Giorgios Bakatsias is expanding his local culinary empire with a new, Italian family-style restaurant at 201 South Elliott Road in Chapel Hill.
Osteria Georgi is named for Bakatsias’s good friend, the late George Tarantini. The restaurant is slated to open in the former Living Kitchen space later this spring and will serve brunch, lunch, and dinner, and will focus on pastas, braised meats, and antipasti, with special attention to locally-sourced ingredients.
Tarantini, the beloved longtime coach of N.C. State’s men’s soccer team, was born in Italy and died in Raleigh in 2019 at the age of 70.
“George had such love and respect for hospitality, and for all the small details that make it such a special way of connecting with each other,” Bakatsias said in a statement.
Daniel Jackson, a Chapel Hill native and UNC-Chapel Hill graduate, joins as partner and chef.

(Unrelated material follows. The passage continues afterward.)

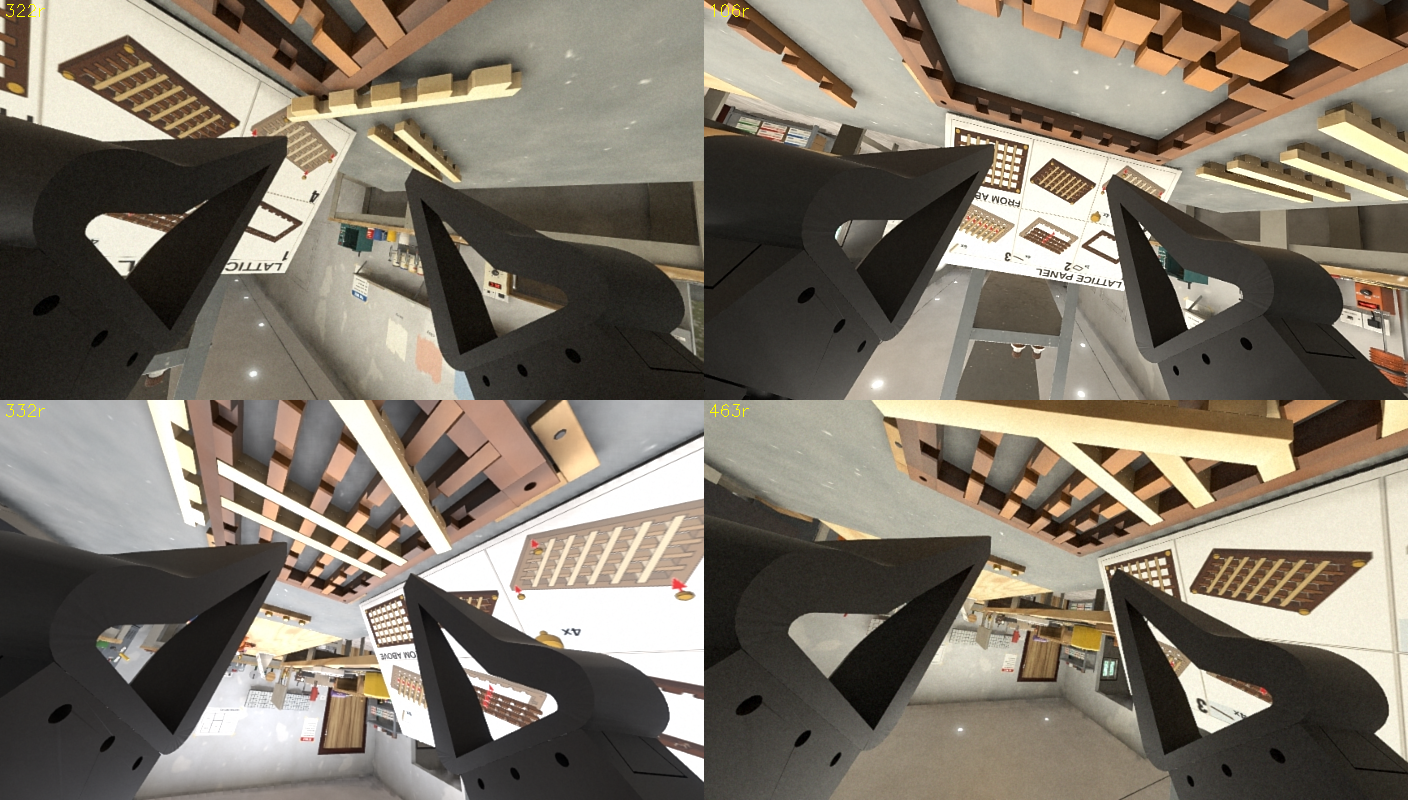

Jackson is a graduate of the Culinary Institute of America; during his time in New York, he worked as a line cook at the three-Michelin- starred Eleven Madison Park, and at Union Square Hospitality Group, where he worked as Danny Meyer’s executive sous chef for catering and events, and as executive chef at the Museum of Modern Art, respectively.
Jackson moved back to Chapel Hill last year with his wife and three young children in order to be closer to family.
“We are especially proud to be opening Osteria Georgi with Chef Daniel Jackson, a Chapel Hill native who has just returned to the area after polishing his talent in some of the country’s most celebrated kitchens,” Bakatsias said in the statement.
Amid a difficult time for the restaurant industry, Bakatsias—who owns several restaurants throughout the Traingle, including French bistro Vin Rouge and Mediterranean restaurant Parizade—has seen a busy year.
At the onset of the pandemic, he joined restauranter Matt Kelly in a fight against major property insurer Cincinnati Insurance Company, and managed to eke out a small but groundbreaking victory for small business owners in November. That same month, he also reopened Kipos Greek Taverna—which he had relocated from downtown Chapel Hill, where it had been a longtime fixture of Franklin Street—to its new home in Eastgate Crossing Shopping Center, where it now enjoys a garden patio.
But the pandemic shapes every new business proposition, of course.
Last year saw a boom in grocery-style restaurant offerings, and the Osteria concept includes a market that will sell house-made items, such as fresh bucatini and pomodoro sauce for home cooks to take back to their kitchens. It’s a bet on a new kind of dining style—and a warm, familiar kind of neighborhood experience.